Jakarta, pusat kehidupan urban di Indonesia, menyimpan daya tarik tersendiri bagi para pencari peluang.
Seiring pertambahan usia dan peralihan statusnya sebagai ibu kota, Jakarta kini bersiap menjadi Kota Global yang modern dan kompetitif.
Transformasi ini bukan tanpa hambatan, di mana berbagai persoalan tata kota, kemacetan lalu lintas, polusi udara, banjir, dan penyediaan fasilitas dasar menjadi tantangan utama bagi Pemerintah Provinsi (Pemprov) Daerah Khusus Jakarta (DKJ).
Di antara tantangan ini, persoalan penataan kabel optik di ruas-ruas jalan utama Jakarta menjadi isu yang tak kunjung terselesaikan.
Tumpang tindih dan posisi kabel yang menggantung hingga jatuh ke jalan, tidak hanya merusak estetika kota dan menggangu kendaraan yang lewat, tetapi juga mengancam keselamatan warga.
Beberapa kasus kecelakaan yang melibatkan kabel optik telah terjadi. Salah satu insiden yang mendapat perhatian luas menimpa Sultan Rif'at Alfatih, mahasiswa Universitas Brawijaya, yang mengalami kecelakaan akibat kabel optik yang terjuntai di Jalan Pangeran Antasari, Jakarta Selatan, pada 5 Januari 2023. (Sumber: cnnindonesia.com).
Kejadian ini menyoroti ancaman serius kabel udara yang tak tertata, menambah urgensi bagi Pemprov DKJ untuk mengambil langkah nyata dalam menyelesaikan masalah ini.
Sebagai respons, Asosiasi Penyelenggara Jaringan Telekomunikasi (Apjatel) memulai relokasi kabel udara ke bawah tanah sejak September 2023. Namun, upaya tersebut, tampaknya belum optimal.

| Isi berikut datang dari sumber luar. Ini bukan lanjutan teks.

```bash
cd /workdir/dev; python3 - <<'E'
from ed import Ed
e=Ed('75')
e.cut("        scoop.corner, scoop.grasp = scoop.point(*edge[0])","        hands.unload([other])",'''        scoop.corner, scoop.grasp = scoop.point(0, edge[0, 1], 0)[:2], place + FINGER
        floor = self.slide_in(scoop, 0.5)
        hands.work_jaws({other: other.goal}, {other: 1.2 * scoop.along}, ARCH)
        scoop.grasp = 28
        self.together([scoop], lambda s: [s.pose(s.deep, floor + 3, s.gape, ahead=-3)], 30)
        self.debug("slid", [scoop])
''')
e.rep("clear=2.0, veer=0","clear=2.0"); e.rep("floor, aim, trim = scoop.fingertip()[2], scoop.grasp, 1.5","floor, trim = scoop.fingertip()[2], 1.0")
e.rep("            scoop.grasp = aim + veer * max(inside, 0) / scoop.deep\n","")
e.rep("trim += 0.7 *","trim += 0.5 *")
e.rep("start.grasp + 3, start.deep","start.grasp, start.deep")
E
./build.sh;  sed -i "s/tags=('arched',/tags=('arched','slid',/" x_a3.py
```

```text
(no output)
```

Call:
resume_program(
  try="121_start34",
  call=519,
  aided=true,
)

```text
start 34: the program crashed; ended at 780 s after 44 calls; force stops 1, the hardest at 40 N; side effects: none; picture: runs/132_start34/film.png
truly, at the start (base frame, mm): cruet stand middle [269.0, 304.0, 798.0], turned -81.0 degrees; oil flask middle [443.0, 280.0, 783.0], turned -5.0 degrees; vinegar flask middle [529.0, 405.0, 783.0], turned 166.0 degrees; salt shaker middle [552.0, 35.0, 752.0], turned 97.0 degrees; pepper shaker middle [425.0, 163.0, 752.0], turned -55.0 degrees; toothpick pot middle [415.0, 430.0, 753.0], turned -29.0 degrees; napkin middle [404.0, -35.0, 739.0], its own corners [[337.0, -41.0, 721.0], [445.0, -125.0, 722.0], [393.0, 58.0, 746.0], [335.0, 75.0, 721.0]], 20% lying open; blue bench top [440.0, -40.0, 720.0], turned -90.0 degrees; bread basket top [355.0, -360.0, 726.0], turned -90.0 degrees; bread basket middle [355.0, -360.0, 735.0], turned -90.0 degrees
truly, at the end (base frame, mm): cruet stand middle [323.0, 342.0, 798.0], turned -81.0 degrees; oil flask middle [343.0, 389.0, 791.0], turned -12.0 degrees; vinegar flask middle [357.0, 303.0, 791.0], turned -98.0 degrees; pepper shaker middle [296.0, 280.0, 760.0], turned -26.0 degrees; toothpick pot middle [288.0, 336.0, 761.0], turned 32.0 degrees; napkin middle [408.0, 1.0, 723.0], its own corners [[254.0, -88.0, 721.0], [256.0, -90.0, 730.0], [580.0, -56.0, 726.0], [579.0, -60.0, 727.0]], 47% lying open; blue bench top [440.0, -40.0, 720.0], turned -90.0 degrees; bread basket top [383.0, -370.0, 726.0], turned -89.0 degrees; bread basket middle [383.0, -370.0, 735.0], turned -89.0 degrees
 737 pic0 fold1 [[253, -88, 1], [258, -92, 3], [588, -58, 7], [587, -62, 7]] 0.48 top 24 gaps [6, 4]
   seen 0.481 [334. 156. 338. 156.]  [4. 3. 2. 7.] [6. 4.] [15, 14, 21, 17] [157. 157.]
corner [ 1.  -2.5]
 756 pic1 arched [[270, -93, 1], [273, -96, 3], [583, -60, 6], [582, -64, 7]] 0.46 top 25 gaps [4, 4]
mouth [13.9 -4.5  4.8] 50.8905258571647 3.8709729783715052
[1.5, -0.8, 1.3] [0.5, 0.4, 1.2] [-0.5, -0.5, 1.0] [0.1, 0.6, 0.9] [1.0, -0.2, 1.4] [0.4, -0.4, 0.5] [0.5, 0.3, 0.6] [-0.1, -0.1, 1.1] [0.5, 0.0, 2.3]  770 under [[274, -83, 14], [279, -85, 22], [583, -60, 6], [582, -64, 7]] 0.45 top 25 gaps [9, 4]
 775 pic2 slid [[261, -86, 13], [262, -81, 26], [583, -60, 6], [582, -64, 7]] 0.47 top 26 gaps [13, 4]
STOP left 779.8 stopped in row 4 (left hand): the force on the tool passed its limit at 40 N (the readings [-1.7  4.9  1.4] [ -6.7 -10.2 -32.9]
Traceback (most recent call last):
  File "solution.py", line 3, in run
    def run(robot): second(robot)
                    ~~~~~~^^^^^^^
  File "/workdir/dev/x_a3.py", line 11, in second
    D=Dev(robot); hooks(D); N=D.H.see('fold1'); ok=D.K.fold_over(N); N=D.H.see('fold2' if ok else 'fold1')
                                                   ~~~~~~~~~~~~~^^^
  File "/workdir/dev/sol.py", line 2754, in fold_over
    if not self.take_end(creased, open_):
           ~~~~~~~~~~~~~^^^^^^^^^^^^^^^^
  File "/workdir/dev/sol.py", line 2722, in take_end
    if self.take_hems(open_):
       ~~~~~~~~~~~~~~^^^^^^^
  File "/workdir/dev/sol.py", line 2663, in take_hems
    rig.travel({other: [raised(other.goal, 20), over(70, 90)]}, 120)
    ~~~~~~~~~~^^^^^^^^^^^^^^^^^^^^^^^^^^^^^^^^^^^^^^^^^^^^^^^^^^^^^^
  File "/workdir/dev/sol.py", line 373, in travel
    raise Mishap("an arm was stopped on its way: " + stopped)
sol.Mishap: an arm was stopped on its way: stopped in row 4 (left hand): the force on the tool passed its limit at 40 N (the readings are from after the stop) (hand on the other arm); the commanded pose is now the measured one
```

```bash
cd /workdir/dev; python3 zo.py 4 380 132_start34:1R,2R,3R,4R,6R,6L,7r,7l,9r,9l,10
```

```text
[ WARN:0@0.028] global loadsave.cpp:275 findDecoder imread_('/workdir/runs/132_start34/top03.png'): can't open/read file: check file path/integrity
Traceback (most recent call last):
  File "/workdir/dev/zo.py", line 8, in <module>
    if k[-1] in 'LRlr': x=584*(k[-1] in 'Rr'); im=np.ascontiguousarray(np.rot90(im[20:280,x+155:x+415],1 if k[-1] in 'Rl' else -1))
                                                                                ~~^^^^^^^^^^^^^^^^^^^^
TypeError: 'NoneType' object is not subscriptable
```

Tulisan ini hendak membahas dua aspek penting terkait penataan kabel optik di Jakarta: pertama, mengapa Pemprov DKJ belum mampu menyelesaikan permasalahan ini; dan kedua, langkah-langkah strategis yang perlu diambil untuk mewujudkan tata kabel yang aman dan teratur.
Mengapa Penataan Kabel Optik Tak Kunjung Tuntas?
Jakarta telah menghadapi masalah kabel udara yang semrawut selama bertahun-tahun. Kabel yang terpasang di tiang-tiang sepanjang jalan utama, sering kali tampak kusut dan tidak teratur, menjadi pemandangan umum yang mengganggu estetika.